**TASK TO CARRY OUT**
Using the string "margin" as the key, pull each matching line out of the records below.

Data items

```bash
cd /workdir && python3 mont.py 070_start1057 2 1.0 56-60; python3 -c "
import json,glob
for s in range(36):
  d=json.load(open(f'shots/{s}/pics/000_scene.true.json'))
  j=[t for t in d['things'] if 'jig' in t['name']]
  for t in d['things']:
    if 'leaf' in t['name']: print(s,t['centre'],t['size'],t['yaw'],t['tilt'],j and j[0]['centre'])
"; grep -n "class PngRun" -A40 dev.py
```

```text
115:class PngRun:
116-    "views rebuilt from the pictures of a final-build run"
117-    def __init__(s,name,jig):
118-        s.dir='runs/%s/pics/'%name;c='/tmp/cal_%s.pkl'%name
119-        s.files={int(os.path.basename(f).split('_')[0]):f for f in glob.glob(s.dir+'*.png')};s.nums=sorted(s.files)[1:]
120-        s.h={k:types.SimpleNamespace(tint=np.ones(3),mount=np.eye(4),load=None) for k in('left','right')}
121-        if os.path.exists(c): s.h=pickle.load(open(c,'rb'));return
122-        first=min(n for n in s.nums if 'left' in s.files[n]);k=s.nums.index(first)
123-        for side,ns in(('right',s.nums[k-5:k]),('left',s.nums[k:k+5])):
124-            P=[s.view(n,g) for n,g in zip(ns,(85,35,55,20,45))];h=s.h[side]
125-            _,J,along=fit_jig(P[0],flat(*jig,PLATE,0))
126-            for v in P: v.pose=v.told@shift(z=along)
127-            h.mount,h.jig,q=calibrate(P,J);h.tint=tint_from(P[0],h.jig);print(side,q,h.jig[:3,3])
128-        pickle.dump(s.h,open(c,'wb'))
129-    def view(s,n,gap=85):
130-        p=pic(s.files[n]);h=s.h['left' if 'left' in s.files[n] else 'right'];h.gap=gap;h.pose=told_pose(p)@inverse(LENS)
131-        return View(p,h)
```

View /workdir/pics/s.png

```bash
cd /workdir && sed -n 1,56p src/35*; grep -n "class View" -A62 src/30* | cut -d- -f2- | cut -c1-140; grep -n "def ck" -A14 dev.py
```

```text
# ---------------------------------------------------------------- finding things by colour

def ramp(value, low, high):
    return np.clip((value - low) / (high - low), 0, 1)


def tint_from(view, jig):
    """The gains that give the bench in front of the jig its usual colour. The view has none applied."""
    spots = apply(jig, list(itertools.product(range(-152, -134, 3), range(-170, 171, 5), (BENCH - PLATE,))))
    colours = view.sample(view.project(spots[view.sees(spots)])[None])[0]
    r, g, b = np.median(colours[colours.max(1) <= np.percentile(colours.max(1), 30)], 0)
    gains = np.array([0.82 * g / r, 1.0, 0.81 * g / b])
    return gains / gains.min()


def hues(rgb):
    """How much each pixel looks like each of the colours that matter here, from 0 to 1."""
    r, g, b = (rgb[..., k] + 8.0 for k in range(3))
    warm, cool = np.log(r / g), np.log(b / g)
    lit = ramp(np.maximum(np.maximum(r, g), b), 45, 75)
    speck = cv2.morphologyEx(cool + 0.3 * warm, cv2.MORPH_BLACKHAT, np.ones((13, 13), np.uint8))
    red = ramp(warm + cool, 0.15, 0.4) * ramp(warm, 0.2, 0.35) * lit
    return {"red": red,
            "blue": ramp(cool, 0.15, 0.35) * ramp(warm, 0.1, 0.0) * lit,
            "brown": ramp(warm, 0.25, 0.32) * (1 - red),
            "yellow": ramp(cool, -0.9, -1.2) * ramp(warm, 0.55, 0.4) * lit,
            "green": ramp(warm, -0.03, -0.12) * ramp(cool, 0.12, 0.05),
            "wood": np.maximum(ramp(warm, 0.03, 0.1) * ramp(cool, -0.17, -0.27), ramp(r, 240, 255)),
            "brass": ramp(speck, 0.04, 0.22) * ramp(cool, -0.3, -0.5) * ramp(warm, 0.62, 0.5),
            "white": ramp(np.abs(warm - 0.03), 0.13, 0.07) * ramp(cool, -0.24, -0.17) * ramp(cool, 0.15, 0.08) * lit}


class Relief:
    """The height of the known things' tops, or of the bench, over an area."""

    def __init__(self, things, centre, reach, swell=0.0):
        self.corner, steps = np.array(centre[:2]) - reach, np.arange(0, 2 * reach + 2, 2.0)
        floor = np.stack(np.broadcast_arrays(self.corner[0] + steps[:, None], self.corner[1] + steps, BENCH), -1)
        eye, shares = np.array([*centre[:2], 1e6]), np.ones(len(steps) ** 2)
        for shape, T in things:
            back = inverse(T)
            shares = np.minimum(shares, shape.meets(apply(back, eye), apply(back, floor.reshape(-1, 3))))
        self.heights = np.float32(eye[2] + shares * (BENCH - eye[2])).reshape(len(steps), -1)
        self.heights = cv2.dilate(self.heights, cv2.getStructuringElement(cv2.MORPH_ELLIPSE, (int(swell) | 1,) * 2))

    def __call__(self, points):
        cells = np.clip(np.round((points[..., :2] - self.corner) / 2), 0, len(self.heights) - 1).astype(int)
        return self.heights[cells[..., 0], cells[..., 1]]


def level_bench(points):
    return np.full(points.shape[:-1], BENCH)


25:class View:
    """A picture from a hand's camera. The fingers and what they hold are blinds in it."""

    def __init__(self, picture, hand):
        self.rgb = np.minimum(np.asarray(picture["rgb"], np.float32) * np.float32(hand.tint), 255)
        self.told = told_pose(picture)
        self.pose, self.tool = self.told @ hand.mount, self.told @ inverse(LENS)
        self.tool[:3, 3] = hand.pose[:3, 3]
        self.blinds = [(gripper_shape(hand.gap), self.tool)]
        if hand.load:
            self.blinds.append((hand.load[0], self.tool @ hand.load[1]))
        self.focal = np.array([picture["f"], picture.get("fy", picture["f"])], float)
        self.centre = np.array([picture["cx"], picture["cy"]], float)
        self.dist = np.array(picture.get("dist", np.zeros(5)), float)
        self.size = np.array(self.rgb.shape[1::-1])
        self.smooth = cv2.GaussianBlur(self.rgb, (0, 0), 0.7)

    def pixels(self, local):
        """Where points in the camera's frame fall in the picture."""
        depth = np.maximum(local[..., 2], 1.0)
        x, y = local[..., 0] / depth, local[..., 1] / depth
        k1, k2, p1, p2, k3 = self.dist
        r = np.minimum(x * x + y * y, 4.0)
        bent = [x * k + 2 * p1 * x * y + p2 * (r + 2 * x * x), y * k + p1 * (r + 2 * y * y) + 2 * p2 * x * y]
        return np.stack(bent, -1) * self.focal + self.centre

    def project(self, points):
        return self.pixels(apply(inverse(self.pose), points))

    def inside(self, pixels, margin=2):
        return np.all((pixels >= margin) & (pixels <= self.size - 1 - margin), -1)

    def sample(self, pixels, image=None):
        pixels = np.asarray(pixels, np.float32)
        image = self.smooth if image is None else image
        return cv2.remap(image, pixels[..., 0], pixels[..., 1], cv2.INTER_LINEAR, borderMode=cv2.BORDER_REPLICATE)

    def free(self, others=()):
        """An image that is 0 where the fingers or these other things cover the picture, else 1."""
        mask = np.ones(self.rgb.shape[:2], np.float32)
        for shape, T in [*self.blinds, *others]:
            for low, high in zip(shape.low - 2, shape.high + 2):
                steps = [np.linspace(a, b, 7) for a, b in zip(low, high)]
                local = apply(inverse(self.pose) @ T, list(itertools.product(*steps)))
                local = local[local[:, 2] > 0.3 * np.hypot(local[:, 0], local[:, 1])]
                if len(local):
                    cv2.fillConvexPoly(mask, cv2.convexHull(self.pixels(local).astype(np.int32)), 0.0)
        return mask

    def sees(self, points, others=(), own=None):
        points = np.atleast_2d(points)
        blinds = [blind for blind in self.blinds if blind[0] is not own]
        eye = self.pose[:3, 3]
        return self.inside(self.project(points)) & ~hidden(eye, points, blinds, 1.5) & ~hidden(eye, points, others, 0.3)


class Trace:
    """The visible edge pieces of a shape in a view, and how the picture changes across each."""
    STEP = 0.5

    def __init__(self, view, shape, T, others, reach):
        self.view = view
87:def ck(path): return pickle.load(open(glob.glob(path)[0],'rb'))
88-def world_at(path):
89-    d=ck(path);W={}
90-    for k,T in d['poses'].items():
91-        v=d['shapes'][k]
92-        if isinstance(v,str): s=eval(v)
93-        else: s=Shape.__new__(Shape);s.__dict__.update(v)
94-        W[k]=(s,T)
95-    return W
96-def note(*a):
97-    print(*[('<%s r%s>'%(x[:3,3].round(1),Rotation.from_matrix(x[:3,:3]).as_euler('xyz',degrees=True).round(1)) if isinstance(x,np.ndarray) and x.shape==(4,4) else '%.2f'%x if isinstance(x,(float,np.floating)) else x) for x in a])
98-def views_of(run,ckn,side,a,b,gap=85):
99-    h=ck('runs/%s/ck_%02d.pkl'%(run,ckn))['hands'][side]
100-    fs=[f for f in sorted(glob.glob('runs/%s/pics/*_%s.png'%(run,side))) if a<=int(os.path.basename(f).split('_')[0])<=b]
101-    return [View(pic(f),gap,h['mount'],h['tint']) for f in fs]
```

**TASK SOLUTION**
    def inside(self, pixels, margin=2):
        return np.all((pixels >= margin) & (pixels <= self.size - 1 - margin), -1)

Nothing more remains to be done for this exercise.